When using id: Option[Long] , extract the option value for instance with
if (office.id.isDefined) {
val Some(id) = office.id
SomeService.findSomethingByOfficeId(id)
}
or perhaps for instance
office.id match {
case None => Array()
case Some(id) => SomeService.findSomethingByOfficeId(id)
}
Also you can define case classes and objects as follows,
trait OId
case object NoId extends OId
case class Id(value: Long) extends OId
case class Office (
id: OId = NoId,
name: String,
phone: String,
address: String
)
Note that by defaulting id for example to NoId , there is no need to declare a call to this.

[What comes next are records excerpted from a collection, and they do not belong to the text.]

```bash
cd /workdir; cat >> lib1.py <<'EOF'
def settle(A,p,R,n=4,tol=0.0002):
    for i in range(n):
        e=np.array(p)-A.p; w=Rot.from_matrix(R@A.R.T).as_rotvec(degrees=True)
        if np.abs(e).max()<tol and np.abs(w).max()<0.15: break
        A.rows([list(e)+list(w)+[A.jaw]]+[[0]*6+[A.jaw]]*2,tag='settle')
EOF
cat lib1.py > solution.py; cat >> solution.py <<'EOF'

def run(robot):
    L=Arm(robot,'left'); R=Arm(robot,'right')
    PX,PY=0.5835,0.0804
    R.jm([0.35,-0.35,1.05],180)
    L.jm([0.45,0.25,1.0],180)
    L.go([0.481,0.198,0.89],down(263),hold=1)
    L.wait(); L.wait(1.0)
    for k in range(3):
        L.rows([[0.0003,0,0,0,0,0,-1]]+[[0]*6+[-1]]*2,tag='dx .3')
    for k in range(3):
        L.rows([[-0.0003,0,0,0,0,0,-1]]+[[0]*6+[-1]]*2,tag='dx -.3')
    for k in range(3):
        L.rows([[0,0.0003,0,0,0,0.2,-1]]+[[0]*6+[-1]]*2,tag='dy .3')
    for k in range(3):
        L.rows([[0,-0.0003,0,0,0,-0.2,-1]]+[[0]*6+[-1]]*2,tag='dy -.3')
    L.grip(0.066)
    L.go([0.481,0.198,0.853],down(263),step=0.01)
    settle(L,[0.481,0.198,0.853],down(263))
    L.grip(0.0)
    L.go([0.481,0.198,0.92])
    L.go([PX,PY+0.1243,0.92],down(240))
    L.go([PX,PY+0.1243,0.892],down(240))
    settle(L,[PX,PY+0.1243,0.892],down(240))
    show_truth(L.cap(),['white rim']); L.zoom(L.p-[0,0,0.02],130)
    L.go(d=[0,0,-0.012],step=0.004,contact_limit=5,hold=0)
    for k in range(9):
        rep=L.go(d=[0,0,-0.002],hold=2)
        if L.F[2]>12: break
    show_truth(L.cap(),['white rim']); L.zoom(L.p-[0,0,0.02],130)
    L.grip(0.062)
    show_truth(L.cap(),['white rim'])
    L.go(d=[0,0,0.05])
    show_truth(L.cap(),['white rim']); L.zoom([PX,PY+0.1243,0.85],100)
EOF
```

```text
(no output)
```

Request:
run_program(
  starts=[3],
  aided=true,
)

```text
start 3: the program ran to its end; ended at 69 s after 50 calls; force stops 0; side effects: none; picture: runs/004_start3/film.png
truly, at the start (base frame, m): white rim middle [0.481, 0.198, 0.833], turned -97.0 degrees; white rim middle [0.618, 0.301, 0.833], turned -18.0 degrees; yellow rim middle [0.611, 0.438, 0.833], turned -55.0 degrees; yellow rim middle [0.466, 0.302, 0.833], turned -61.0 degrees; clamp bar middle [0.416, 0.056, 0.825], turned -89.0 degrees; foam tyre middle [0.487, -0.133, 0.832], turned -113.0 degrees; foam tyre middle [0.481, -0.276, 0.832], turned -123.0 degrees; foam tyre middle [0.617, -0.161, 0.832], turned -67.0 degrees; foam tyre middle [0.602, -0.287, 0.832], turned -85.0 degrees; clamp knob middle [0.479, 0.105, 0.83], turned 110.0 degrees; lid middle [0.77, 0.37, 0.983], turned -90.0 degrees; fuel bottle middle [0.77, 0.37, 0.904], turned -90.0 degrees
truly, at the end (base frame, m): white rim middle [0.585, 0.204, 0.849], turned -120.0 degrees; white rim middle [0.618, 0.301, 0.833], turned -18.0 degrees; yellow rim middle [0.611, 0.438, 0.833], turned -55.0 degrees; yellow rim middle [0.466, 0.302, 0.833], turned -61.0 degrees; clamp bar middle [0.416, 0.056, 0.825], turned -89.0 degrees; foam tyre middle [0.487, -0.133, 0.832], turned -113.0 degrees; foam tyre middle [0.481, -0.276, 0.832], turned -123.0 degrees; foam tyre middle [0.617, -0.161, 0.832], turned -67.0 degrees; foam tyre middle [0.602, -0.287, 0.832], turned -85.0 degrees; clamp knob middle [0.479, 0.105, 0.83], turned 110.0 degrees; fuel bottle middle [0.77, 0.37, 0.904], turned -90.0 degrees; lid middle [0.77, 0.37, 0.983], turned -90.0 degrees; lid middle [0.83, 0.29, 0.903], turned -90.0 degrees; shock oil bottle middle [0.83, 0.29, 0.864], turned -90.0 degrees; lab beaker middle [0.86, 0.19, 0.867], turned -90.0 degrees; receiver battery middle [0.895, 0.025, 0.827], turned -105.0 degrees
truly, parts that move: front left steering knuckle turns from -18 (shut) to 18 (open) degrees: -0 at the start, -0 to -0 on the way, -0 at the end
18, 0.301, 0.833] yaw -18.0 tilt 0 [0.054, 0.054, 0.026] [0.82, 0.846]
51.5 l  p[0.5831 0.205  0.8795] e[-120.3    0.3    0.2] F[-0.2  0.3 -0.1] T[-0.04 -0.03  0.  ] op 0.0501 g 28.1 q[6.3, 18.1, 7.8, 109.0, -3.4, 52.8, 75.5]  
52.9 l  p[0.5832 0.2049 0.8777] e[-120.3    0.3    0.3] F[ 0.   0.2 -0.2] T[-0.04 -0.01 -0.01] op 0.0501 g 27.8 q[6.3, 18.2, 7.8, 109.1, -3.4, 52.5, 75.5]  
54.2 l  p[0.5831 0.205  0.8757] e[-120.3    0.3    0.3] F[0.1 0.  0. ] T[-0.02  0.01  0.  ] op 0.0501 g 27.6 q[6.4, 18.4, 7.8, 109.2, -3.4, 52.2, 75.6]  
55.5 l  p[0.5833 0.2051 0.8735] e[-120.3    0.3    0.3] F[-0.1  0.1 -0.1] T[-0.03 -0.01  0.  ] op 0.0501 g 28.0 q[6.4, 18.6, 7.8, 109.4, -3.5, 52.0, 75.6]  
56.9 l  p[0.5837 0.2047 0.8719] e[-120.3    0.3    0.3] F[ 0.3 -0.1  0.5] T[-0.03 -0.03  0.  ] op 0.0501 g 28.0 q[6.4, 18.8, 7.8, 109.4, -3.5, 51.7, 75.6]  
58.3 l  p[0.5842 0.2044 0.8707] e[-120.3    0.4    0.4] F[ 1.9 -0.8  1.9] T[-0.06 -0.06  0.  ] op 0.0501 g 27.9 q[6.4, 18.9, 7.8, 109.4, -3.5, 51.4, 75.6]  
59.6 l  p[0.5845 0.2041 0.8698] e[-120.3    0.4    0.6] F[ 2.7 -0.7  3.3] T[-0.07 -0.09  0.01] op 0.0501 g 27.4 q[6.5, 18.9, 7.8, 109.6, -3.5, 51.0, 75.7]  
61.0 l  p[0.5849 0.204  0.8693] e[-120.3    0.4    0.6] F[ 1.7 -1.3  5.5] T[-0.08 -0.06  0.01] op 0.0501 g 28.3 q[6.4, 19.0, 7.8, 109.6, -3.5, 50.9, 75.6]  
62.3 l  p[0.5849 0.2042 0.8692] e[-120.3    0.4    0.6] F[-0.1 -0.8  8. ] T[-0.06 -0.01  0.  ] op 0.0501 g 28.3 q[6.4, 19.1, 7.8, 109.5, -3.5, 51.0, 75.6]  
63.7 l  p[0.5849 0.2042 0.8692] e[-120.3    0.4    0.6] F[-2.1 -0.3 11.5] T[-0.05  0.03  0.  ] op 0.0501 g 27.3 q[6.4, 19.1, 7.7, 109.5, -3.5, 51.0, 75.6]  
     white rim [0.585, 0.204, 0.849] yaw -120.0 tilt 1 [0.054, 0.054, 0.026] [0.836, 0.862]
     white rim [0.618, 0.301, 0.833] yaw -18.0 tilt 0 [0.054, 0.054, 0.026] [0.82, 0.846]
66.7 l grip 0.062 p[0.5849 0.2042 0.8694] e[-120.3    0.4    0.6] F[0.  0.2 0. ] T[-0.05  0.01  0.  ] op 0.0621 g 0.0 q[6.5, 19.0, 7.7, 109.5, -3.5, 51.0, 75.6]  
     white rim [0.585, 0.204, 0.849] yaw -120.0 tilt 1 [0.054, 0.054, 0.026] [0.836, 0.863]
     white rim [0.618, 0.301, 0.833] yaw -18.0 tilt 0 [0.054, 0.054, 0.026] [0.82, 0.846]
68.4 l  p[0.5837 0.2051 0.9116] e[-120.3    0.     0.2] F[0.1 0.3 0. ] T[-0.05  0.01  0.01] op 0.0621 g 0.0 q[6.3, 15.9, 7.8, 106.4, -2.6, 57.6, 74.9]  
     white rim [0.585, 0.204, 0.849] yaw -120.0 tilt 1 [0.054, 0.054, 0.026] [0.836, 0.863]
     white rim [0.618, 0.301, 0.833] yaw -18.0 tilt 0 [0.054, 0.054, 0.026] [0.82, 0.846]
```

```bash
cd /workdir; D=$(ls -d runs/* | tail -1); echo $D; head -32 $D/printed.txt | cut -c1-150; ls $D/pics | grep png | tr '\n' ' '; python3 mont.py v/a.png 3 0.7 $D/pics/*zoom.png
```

Then
val office = Office (Id(123), "name","phone","addr")
val officeNoId = Office (name = "name",phone="phone",address="addr")
If the id member is defined last, then there is no need to name the member names,
val office = Office ("name","phone","addr")
office: Office = Office(name,phone,addr,NoId)
As of invoking (neatly) a method,
office.id match {
case NoId => Array()
case Id(value) => SomeService.findSomethingByOfficeId(value)
}
I prefer more strong restriction for object Id property:
trait Id[+T] {
class ObjectHasNoIdExcepthion extends Throwable
def id : T = throw new ObjectHasNoIdExcepthion
}
case class Office(
name: String,
phone: String,
address: String
) extends Id[Long]
object Office {
def apply(_id : Long, name: String, phone: String, address: String) =
new Office(name, phone, address) {
override def id : Long = _id
}
}
And if I try to get Id for object what is not stored in DB, I get exception and this mean that something wrong in program behavior.
val officeWithoutId =
Office("officeName","00000000000", "officeAddress")
officeWithoutId.id // Throw exception
// for-comprehension and Try monad can be used
// update office:
for {
id <- Try { officeWithoutId.id }
newOffice = officeWithoutId.copy(name = "newOffice")
} yield OfficeDAL.update(id, newOffice)
// find office by id:
for {
id <- Try { officeWithoutId.id }
} yield OfficeDAL.findById(id)
val officeWithId =
Office(1000L, "officeName","00000000000", "officeAddress")
officeWithId.id // Ok
Pros:
1) method apply with id parameter can be incapsulated in DAL logic
private[dal] def apply (_id : Long, name: String, ...
2) copy method always create new object with empty id (safty if you change data)
3) update method is safety (object not be overridden by default, id always need to be specified)
Cons:
1) Special serealization/deserealization logic needed for store id property (json for webservices, etc)
P.S.
this approach is good if you have immutable object (ADT) and store it to DB with id + object version instead object replace.